Heartwarming: Classical Mythology
- Surprising in a world of Jerkass Gods and excessive heroes, but one actually exists in Classical Myth with the story of Baucis and Philemon: after being the only people in their village to grant a disguised Zeus and Hermes the Sacred Hospitality despite their poverty, they are granted a wish for doing so. They wish to die at the same moment so that they would never be widowed. As if that wasn't enough, Zeus throws them something extra: when they do die, they are turned into trees with branches entwined forever to symbolize their love.
- Psyche, after enduring all manner of trials (while pregnant) to gain back her husband, Eros, not only wins over Aphrodite's tasks, but is taken to Olympus to live with Cupid forever, and their daughter is named Delight. Even more so, Zeus... y'know, frickin' Zeus, actually get involved in doing this by approving the immortality of Psyche and then personally tells Aphrodite to cut this whole crap at once on the request of Eros.
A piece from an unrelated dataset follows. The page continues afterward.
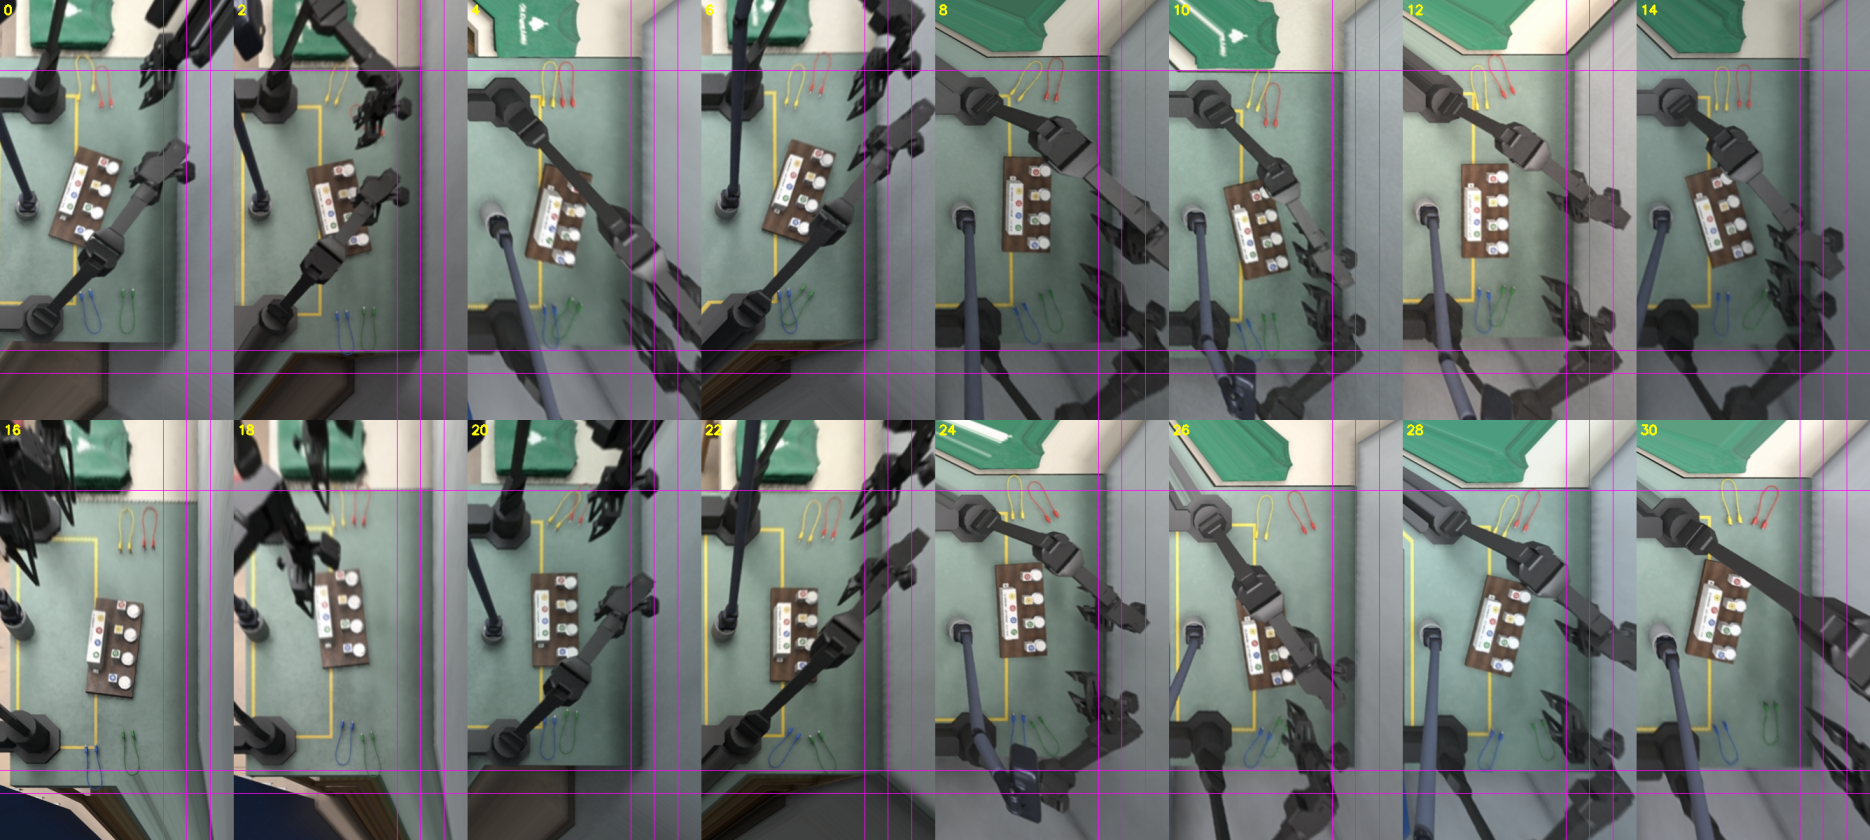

- A rather odd one, thus fitting for Hermes: When Pan was born, his own mother ran away in fright due to Pan's lower half being that of a goat's. Hermes' reaction? He thought Pan looked awesome and took him to Olympus to show him off.
- When Penelope and Odysseus embrace after ten years of his absence, it's described in terms of an exhausted swimmer who comes crawling back onto the warm shore, "in joy, in joy, leaving the abyss behind."
- The fact that Odysseus loved Penelope (who is already getting old) so much that he chose her over immortality and a goddess for a wife.
- Galinthias. Faithful friend of Alcmene, Heracles' mother, when Hera got Eilithyia (goddess of childbirth) to delay Heracles' birth, Galinthias tricked her into stopping before Alcmene was driven mad by the pain. Gods being gods, she was turned into a polecat, and then Hecate came along and adopted her as one of her animals. Sometimes even the Greek gods do random acts of kindness...
- One version of Dionysus and Ariadne's story says that after Theseus abandoned Ariadne, Aphrodite came to her and comforted her by telling her that she'll find a much greater love one day. Dionysus found her afterward and instantly fell in love. Of course some versions depicted him as a jerk who wanted her all to himself and threatened Theseus to abandon her but consistency was never Greek mythology's strong suit.
- Many versions of Hades and Persephone's story. In particular, there's the fact that Hades was probably the only Olympian who has never, ever cheated on his wife; the one time he came close to it, it was because the girl was trying to seduce him! And then Persephone came...
- Poseidon and Nerites mutually falling in love and conceiving the God of Reciprocated Love, Anteros with their union. Too bad Helios had to get in the way.
- After Ariadne was killed by Perseus, Dionysus descended to the Underworld to bring her and his mother, Semele, back from the dead and made them both immortal.
- While far from perfect, Perseus was among the closest to a Nice Guy among the usually prideful heroes and semi-gods. He went "Medusa hunting" not for glory or wealth, but to save his beloved mother Danae from her Stalker with a Crush who happened to be the king of the island they lived in. And when he punished said stalker via petrifying him as well as his court, instead of taking the throne for himself, he gave it to the fisherman who helped him and his mom — who happened to be the rightful king, dethroned by his brother aka the evil king.
- Also, along the way home from Medusa-hunting, he saw Andromeda being bound to a rock and nearly killed by Poseidon's sea monster. He just saves her not because he wants to bang that hottie, but because it's the right thing to do, even if he has to delay the Medusa head delivery. It's no wonder they become one of the rarest examples of Happily Married within the mythology.